For Thelwall, typically, it was less important to identify a specific political position in relation to Brissot or Marat, than to argue and fight for ‘the right of public investigation upon political subjects’. The newspaper advertisements were a self-conscious strategy in this regard. Thelwall told Allum he understood his lectures to be ‘until lately given privately, that is to say without advertisement’. He was identifying the moment when he switched from ‘private’ lecturing to the membership of the LCS to a broader audience of ‘Ladies and Gentlemen’. More mundanely, the letter notes he was forced into the newspapers because the magistrates ‘have stripped the town of my posting bill’. (see Figure 10). Then Thelwall gave a full account of the events at the Park Tavern. Having failed to intimidate the landlord, the magistrates sent constables and a motley crowd to interrupt discussion by roaring out ‘God Save Great Jolter Head’. The letter ends with a promise to send the latest political pamphlets across the Atlantic, but cannot resist a dig at the state of society and politics in America: ‘I fear you are somewhat short of the true sans culotte; that you have too much reverence for property, too much religion, & too much law.’ At Thelwall’s trial, the letter was produced in court as evidence of his commitment – not in ‘abstract speculation’, as Serjeant James Adair put it, but as an avowed sans culottes – to a Convention. The prosecution ignored the reservations about Brissot and Marat. The final sentence was used to show that Thelwall’s politics had gone even beyond anything espoused in the new republic of the United States: ‘Republicans of this country had hitherto viewed America with an eye of complacency, but according to Mr. Thelwall, she had too great a veneration for property, too much religion, and too much law.’36 Appearing in Thelwall’s defence, Erskine insisted that the letter had never been sent because it did not reflect his settled opinions. He put its tone and temper down to Thelwall’s habitual enthusiasm, an aspect of his character repeatedly stressed by defence witnesses at the trial.37 The prosecution presented this enthusiasm as revealing the real intentions behind Thelwall’s lecturing.

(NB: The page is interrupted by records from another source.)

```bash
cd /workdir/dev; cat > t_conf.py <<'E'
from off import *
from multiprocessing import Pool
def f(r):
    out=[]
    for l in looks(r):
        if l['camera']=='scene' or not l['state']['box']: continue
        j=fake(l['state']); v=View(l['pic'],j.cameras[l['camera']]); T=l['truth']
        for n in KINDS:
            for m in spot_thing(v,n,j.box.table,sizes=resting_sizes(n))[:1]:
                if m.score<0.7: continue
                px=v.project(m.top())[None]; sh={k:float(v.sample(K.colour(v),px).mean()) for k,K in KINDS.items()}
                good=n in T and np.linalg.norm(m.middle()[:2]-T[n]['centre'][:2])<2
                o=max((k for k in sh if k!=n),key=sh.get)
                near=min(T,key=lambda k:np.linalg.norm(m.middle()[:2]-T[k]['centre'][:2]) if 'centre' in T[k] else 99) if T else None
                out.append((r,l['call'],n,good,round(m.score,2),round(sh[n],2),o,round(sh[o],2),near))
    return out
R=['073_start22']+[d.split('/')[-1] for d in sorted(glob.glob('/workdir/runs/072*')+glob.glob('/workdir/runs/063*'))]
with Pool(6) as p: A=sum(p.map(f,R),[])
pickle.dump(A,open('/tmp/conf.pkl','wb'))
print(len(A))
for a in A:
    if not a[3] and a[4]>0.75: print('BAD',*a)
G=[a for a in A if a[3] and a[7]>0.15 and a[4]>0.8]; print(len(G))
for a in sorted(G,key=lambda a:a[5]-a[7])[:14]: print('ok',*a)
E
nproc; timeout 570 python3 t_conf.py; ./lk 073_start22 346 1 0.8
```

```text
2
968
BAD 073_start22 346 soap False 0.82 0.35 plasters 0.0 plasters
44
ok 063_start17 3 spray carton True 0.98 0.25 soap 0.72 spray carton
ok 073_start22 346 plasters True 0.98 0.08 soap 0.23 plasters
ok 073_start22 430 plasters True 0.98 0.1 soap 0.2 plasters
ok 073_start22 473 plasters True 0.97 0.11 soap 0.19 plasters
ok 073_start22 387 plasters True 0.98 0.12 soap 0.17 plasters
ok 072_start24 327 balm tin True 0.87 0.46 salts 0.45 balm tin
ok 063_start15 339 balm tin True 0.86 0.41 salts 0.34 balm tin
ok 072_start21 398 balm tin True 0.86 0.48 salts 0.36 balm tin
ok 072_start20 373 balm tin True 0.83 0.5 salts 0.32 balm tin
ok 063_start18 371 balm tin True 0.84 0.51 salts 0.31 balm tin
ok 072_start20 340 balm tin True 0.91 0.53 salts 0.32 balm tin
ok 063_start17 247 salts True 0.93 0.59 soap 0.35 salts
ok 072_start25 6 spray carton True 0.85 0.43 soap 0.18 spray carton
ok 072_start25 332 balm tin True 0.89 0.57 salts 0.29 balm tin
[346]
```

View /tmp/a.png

The government and their supporters piled up the evidence that Thelwall had tried to reach the widest possible audience across a range of media. They produced copies of the songs he had circulated in the LCS (on sale at the doors of the lectures); brought up anecdotes like the decapitation of the pot of beer; and provided detailed accounts of his lectures from the spies. The treason was in the performance, they effectively argued, although, of course, this made it difficult to bring as evidence against him. The same difficulty faces anyone writing on any performance history, where what happened has to be pieced together from eyewitness accounts, published scripts, and other sources. The irony of the government’s surveillance of Thelwall, as with much of the archive of the LCS, is that it leaves a rich and diverse performance record for 1794–5.

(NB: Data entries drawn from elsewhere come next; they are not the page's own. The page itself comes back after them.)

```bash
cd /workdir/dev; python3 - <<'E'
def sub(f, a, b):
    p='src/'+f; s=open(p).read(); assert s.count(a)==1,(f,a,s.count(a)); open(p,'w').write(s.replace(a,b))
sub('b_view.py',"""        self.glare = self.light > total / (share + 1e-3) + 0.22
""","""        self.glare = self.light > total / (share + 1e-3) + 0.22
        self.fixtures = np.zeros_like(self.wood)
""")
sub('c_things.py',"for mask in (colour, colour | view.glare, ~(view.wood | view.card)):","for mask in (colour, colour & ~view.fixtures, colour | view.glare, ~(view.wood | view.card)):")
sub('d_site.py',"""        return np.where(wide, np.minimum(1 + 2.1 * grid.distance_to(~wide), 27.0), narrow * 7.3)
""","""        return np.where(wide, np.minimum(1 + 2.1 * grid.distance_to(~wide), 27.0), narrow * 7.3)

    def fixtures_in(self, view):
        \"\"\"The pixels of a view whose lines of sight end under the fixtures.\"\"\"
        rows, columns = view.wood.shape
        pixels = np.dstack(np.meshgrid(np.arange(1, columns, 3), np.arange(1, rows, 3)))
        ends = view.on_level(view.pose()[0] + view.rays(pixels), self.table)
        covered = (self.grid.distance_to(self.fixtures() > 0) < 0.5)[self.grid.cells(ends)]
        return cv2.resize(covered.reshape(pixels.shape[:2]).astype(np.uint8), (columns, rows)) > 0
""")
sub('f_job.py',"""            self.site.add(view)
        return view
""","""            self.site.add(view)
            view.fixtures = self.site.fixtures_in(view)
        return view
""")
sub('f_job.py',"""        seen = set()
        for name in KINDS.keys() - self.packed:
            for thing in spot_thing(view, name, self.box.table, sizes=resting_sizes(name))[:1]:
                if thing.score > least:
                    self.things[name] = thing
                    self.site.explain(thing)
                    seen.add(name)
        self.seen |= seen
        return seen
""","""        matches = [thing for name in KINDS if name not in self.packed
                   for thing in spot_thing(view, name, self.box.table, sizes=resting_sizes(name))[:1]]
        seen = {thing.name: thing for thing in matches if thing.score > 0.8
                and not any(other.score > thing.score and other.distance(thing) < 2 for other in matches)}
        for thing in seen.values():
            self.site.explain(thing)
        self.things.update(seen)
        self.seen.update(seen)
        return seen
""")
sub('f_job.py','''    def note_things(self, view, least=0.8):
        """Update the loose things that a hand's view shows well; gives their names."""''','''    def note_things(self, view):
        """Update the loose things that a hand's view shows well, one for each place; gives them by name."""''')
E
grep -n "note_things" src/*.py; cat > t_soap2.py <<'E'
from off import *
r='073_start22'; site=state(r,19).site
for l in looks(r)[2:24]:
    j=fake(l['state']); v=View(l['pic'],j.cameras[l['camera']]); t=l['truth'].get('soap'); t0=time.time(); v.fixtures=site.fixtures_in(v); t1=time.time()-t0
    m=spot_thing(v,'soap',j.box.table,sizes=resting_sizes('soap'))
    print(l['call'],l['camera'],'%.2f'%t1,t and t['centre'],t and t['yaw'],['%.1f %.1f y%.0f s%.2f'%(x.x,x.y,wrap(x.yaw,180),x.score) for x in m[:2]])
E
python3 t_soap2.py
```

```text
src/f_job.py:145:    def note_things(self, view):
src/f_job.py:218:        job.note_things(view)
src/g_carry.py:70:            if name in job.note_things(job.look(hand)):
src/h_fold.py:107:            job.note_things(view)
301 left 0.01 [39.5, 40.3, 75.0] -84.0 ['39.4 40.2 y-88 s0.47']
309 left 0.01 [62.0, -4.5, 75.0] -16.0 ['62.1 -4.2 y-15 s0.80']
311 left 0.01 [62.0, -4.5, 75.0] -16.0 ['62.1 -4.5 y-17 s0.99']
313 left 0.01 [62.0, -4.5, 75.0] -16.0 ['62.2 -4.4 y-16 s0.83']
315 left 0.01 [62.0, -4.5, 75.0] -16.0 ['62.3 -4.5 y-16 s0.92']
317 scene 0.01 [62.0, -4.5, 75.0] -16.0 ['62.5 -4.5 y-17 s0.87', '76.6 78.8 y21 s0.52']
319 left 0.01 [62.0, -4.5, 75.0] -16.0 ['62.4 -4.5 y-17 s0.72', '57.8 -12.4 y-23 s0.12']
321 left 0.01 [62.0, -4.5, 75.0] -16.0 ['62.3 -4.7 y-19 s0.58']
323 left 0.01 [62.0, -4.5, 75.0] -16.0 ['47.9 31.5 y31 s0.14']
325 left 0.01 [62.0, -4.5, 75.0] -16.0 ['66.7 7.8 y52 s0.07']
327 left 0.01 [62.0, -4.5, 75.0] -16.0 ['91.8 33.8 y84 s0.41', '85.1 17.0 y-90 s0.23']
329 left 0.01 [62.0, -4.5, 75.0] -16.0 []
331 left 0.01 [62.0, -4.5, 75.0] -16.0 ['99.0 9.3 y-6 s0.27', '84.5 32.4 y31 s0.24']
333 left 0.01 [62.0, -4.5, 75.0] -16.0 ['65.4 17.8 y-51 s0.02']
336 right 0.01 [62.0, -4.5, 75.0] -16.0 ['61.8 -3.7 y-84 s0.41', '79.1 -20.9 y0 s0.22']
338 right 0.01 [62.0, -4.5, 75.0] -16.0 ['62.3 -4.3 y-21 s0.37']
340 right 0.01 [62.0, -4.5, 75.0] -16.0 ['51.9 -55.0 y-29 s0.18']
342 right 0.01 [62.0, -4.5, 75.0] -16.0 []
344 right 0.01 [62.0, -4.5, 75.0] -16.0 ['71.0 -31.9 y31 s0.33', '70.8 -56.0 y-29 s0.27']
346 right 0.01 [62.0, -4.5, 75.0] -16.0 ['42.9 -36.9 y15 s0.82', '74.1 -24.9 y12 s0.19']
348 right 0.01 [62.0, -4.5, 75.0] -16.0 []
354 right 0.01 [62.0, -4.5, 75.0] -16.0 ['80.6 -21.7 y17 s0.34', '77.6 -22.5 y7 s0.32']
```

His lecture notes are preserved in the Treasury Solicitor’s papers with the letter to Allum and other personal papers seized at his arrest. Thelwall had published some of the lectures in early 1794 and again after his acquittal, but he was left complaining that others – seized by the Bow Street Runners at his arrest – were never returned.38 The printed versions of Thelwall’s lectures need to be treated with an awareness of their distance from what went on in the lecture room. Years later Hazlitt staked his distinction between ‘writing and speaking’ on recollections of Thelwall’s ‘very popular and electrical effusions’.39 In the published versions, Thelwall admitted tidying up for ‘stile’; and sometimes backed away from the ‘levity’ left in some of the printed texts, including his joke about ‘those wicked sans culottes having taught the new French bow to the innocent and unequivocating Louis’.40 Spy reports offer another glimpse into the asides and extempore comments that gave his performances some of their spice, even if their accounts were gingered up for consumption of the law officers. John Taylor’s reported that Thelwall’s fast-day lecture began with ‘a strain of pointed irony’. This included reading from Isaiah 58 on the true spirit of fasting. Apparently Thelwall stopped to ask his audience sarcastically whether one could be charged with sedition for reading from the Bible. Thelwall frequently read from other authors, including Gibbon and Godwin, and commented on what he read as he went along.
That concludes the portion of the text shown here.